Speaker
Description
The occurrence of long-duration gamma-ray bursts (GRBs) is linked to ultra-relativistic jets formed soon after the collapse of massive stars. Initially, a highly variable radiation in the MeV range is detected, lasting for a few minutes, which is a result of internal dissipation within the jet. This is followed by afterglow radiation lasting for even several days, originating from non-thermal electrons in the medium accelerated by the relativistic blast wave. The observed afterglow emissions in radio frequencies to TeV energies are commonly explained by the mechanisms of synchrotron and synchrotron self-Compton radiation. However, because of the lack of sensitivity in MeV-GeV observations, the distinct identification of the TeV spectral component for GRBs detected in the high-energy gamma-rays (HE) has been challenging.
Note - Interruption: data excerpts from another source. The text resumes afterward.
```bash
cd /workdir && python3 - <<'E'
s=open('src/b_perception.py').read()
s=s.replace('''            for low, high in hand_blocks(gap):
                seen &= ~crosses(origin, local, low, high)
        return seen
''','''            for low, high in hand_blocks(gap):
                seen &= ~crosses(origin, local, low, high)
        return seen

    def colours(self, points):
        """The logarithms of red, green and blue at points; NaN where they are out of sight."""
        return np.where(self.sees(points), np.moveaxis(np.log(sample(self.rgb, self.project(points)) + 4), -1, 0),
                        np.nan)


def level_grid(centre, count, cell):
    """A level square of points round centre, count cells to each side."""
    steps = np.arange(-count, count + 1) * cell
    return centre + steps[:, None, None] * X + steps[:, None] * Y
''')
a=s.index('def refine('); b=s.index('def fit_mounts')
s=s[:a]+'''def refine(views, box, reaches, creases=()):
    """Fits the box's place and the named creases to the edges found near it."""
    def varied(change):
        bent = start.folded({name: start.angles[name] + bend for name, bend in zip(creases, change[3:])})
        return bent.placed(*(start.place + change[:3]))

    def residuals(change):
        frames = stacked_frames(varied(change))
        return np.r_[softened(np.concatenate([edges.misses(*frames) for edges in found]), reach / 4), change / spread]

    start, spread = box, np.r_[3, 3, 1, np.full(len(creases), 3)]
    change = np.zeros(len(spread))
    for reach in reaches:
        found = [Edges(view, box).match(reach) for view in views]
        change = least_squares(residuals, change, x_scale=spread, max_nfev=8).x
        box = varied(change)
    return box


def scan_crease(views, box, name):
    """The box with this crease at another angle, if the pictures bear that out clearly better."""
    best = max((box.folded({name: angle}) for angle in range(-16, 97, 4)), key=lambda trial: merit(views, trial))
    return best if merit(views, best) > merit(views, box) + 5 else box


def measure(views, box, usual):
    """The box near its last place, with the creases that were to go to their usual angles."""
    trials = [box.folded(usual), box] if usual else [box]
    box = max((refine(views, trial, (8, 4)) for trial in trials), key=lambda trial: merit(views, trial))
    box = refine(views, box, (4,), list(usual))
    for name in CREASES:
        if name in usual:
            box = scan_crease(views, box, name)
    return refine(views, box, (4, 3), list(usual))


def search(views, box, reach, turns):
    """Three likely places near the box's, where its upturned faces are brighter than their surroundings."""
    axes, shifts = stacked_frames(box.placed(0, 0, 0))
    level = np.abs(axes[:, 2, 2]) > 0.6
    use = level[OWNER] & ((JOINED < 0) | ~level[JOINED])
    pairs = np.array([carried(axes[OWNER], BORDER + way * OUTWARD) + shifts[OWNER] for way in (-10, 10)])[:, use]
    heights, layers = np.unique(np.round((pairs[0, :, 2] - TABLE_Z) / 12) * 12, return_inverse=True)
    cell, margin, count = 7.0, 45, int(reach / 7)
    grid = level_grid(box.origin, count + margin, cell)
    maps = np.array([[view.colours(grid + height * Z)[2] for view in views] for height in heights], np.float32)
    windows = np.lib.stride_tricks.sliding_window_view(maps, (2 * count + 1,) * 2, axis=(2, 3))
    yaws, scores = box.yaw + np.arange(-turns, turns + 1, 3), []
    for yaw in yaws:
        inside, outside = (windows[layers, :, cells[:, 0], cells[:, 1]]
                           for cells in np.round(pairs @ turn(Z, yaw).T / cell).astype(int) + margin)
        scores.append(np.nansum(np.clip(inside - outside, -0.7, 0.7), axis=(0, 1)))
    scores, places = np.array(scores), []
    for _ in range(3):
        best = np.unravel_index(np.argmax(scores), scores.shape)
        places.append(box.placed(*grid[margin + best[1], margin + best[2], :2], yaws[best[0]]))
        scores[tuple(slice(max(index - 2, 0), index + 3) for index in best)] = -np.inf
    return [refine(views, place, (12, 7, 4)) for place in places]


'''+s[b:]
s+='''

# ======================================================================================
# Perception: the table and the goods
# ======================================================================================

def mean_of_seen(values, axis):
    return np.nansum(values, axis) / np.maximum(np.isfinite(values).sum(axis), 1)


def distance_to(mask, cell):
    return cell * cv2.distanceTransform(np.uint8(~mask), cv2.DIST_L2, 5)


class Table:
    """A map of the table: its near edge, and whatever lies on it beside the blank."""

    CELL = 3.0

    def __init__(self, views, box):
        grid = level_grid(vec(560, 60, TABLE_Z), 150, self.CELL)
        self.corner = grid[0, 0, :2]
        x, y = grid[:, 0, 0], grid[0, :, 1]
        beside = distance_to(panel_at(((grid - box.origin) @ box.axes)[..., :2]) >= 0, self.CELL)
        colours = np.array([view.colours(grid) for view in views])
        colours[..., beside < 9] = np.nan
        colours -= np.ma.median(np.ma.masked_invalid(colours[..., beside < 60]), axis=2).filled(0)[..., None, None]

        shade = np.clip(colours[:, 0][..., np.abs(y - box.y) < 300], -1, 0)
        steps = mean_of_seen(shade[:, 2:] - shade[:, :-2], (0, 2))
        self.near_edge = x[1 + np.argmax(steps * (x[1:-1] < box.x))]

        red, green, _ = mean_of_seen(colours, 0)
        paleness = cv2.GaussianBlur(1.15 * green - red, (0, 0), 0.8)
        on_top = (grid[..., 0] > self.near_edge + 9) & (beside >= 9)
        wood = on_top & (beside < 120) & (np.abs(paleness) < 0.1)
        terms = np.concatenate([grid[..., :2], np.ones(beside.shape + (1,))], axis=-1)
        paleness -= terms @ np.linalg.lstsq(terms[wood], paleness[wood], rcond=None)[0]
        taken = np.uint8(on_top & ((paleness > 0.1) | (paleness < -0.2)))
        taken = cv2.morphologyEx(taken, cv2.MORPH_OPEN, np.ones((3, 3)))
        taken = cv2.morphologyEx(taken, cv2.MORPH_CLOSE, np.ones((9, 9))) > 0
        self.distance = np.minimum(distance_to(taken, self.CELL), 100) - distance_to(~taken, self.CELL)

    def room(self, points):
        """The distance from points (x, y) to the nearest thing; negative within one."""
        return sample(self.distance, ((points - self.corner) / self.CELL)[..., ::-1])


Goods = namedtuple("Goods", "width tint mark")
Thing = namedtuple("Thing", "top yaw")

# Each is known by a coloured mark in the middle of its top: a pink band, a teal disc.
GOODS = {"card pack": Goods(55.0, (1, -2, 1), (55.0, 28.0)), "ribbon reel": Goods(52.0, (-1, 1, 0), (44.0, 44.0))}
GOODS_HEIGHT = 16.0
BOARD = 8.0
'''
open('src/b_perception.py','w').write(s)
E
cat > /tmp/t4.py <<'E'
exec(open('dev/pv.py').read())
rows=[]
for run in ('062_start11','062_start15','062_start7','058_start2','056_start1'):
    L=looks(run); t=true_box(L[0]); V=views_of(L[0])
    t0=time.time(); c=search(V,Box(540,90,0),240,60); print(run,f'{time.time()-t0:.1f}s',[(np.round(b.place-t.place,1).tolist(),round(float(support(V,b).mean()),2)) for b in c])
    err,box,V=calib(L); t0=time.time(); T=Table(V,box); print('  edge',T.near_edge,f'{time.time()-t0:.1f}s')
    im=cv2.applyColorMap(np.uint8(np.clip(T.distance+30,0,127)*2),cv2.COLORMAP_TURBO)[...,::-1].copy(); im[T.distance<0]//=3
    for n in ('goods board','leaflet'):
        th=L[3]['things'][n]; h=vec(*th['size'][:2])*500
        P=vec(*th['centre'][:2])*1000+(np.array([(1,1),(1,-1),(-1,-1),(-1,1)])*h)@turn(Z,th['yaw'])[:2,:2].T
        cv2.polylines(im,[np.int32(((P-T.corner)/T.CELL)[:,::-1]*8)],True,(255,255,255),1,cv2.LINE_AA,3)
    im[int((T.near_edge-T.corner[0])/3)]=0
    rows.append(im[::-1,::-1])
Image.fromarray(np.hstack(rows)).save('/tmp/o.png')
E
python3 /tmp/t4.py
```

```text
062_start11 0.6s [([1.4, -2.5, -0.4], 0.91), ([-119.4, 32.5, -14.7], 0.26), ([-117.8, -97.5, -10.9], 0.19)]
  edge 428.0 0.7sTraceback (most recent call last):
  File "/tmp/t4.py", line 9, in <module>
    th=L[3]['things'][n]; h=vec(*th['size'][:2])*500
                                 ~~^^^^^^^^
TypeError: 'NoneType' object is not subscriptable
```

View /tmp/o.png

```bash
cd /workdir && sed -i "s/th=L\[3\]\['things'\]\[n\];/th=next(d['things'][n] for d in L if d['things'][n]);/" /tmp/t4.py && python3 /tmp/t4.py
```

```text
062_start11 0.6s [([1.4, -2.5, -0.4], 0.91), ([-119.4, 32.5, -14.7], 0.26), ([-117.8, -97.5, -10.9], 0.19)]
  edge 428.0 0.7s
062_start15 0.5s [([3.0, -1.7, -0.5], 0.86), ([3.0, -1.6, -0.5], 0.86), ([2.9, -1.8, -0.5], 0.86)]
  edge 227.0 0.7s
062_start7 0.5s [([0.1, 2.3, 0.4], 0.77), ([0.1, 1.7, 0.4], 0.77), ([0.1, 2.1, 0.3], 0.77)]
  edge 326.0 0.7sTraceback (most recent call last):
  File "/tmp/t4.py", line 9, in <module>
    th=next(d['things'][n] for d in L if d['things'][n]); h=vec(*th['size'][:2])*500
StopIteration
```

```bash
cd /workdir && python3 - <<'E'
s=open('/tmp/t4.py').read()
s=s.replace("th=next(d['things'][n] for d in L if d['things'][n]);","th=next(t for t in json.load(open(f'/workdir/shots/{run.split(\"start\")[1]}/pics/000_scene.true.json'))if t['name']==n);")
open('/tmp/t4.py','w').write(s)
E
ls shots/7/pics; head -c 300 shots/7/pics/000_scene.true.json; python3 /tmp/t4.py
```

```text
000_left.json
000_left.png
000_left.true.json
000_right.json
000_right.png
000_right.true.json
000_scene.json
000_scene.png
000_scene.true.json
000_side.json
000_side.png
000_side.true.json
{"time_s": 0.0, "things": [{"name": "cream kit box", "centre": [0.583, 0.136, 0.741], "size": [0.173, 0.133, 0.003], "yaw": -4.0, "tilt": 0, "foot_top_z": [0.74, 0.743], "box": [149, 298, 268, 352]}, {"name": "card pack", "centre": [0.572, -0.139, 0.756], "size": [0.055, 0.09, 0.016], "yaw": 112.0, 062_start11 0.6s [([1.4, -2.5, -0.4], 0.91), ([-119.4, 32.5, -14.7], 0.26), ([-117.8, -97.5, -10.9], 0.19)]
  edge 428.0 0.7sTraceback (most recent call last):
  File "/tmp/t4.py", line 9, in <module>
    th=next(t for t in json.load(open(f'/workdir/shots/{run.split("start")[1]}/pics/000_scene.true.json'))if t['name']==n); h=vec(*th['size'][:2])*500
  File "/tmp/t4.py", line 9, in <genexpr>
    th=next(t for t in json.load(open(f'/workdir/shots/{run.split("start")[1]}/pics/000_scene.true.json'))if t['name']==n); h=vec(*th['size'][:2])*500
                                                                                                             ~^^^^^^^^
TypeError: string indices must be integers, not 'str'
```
In this presentation, I aim to highlight the unique GeV-TeV spectral component of GRB 221009A observed during the initial 30 minutes. The modeling of the data comprising LAT in the initial time bins and AGILE in the late time for the GeV regime, along with the TeV data from LHAASO, provides constraints on the magnetic field and the energy of the electrons accelerated in the relativistic shock. Furthermore, we demonstrate that intense initial MeV radiation impacts early TeV afterglow radiation through external Compton cooling of electrons.